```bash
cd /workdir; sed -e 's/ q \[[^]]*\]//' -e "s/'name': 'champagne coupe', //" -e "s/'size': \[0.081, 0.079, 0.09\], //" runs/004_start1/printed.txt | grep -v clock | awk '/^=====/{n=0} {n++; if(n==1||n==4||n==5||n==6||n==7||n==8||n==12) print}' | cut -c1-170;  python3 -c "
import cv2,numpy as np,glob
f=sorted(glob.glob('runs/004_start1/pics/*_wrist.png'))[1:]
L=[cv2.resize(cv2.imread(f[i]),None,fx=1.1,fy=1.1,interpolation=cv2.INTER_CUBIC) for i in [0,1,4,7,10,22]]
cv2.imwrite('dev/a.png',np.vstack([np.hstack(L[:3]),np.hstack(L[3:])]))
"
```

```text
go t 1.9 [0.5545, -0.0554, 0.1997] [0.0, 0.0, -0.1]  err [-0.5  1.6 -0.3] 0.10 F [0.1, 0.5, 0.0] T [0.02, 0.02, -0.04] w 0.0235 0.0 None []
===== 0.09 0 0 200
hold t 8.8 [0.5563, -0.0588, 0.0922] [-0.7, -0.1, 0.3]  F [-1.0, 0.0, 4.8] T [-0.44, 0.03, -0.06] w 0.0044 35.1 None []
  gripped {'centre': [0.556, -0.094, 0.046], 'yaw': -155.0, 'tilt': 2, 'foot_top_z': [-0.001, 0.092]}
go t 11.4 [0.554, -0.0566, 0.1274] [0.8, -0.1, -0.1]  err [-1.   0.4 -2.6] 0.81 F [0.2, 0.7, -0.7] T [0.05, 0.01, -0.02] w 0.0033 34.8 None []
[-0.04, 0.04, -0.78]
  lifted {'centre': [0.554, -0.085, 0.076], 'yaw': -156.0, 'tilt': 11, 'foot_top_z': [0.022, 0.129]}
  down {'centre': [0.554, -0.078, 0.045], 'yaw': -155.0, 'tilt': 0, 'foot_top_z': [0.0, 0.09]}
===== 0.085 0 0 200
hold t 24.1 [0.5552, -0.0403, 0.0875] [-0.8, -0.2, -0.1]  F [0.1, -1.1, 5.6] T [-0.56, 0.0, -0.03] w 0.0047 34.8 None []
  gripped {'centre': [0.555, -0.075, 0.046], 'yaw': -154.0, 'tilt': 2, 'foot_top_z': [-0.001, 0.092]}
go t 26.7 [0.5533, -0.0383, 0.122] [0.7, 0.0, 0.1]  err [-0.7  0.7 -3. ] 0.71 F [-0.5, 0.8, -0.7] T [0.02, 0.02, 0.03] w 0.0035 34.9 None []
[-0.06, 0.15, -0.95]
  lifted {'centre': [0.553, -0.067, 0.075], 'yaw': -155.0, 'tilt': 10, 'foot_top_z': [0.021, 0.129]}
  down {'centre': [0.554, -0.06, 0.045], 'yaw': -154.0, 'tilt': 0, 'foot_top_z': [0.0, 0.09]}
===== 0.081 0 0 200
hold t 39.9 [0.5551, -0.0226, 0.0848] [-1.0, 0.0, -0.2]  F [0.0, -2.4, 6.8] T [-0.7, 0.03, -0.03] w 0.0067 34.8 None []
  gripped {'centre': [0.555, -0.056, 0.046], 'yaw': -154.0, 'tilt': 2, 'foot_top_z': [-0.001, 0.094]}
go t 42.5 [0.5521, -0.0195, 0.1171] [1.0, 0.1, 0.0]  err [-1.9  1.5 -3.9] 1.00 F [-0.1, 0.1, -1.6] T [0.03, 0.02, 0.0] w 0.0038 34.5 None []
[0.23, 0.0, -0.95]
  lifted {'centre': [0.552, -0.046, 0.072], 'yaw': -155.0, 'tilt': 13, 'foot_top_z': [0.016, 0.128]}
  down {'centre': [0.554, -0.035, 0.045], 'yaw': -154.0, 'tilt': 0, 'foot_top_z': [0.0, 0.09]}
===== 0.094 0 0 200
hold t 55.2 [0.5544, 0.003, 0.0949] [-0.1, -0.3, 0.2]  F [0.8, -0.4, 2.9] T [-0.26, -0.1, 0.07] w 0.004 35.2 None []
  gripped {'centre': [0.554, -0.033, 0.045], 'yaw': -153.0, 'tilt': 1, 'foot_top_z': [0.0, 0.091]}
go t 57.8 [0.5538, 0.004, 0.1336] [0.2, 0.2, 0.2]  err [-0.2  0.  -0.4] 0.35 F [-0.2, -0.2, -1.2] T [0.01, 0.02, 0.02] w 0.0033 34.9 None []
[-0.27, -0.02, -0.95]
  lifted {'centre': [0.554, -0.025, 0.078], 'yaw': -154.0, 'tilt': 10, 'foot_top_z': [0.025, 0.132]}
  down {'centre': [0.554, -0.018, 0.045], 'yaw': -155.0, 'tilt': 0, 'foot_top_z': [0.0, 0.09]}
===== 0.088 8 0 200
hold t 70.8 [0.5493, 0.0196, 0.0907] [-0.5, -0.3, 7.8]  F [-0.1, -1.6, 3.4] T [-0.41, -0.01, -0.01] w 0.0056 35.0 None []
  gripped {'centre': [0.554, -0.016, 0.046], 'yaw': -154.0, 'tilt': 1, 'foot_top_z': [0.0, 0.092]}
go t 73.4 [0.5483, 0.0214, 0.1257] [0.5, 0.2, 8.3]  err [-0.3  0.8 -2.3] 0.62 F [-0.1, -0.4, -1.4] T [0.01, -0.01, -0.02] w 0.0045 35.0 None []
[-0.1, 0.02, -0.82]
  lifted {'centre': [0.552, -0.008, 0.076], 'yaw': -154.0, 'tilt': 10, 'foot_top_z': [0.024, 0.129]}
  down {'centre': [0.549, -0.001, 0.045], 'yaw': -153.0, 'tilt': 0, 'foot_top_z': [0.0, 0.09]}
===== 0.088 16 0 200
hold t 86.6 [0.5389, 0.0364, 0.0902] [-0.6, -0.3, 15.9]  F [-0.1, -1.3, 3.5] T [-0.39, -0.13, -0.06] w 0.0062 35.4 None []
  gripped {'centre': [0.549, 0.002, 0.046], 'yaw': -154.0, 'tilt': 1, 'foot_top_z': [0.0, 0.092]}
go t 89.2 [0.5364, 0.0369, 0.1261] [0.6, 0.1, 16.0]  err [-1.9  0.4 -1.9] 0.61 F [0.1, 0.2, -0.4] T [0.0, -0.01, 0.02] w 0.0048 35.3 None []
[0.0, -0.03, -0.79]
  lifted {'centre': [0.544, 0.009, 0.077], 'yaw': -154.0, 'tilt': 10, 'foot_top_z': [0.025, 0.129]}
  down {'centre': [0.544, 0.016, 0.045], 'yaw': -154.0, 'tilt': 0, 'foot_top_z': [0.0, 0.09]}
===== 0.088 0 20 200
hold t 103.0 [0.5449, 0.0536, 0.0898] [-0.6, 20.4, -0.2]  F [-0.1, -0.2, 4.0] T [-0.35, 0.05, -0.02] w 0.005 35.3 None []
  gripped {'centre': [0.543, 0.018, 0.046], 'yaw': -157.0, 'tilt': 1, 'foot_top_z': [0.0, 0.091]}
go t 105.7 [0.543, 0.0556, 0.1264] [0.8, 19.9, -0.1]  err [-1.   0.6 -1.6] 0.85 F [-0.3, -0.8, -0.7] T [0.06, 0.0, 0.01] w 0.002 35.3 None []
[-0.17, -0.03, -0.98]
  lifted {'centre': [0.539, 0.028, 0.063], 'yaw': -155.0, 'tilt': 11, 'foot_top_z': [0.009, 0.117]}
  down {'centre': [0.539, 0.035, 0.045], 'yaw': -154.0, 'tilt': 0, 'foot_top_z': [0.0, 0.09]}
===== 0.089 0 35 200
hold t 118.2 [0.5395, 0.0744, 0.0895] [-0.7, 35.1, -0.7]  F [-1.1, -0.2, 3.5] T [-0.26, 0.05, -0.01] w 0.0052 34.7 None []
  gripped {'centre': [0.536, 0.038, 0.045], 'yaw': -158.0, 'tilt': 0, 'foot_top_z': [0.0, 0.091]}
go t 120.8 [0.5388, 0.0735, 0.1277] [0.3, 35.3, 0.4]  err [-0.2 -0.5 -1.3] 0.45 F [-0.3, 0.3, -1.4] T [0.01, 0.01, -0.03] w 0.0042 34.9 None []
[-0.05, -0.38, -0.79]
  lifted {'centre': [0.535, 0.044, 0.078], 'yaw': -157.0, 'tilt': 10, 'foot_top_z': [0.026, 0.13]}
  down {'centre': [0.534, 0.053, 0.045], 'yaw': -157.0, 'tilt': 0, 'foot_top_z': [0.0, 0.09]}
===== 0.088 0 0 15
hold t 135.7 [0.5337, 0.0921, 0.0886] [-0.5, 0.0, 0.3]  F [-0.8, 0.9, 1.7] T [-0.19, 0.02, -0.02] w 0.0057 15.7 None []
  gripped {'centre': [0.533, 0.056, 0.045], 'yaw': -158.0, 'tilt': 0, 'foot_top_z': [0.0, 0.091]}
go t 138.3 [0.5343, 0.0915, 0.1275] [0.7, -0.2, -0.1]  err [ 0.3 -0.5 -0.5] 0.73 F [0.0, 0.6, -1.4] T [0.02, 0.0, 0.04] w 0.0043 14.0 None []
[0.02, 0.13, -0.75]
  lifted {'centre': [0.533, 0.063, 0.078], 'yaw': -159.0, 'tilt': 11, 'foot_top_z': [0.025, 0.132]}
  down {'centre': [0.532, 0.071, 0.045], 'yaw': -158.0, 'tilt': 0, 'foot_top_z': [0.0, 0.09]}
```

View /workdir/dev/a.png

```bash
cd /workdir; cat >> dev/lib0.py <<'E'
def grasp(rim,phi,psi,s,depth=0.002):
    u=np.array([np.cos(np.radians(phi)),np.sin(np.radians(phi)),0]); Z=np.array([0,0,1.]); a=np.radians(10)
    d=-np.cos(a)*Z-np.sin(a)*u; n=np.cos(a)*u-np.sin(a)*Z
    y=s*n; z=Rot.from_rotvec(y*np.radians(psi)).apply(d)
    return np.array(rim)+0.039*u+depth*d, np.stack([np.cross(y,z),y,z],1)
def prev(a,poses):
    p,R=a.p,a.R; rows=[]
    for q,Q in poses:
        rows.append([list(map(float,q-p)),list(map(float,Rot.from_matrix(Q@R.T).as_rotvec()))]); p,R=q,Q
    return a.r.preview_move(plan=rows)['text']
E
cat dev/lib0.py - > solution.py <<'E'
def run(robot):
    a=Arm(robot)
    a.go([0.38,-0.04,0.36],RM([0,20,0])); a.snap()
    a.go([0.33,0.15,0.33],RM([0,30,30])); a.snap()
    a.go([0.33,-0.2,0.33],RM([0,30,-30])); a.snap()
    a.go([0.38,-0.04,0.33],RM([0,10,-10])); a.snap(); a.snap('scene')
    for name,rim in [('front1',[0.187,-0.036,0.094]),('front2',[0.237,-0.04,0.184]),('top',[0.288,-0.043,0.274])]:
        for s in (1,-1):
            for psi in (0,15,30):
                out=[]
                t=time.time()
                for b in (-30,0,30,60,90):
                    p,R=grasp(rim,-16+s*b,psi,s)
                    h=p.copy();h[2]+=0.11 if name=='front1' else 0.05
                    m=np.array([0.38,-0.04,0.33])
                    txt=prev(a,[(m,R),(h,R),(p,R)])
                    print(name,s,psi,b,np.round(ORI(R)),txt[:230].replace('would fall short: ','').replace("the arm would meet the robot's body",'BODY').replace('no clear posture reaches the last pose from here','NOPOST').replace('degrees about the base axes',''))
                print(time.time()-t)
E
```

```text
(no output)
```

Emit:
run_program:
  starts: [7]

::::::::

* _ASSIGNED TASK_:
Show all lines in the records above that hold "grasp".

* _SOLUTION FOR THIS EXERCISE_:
def grasp(rim,phi,psi,s,depth=0.002):
                    p,R=grasp(rim,-16+s*b,psi,s)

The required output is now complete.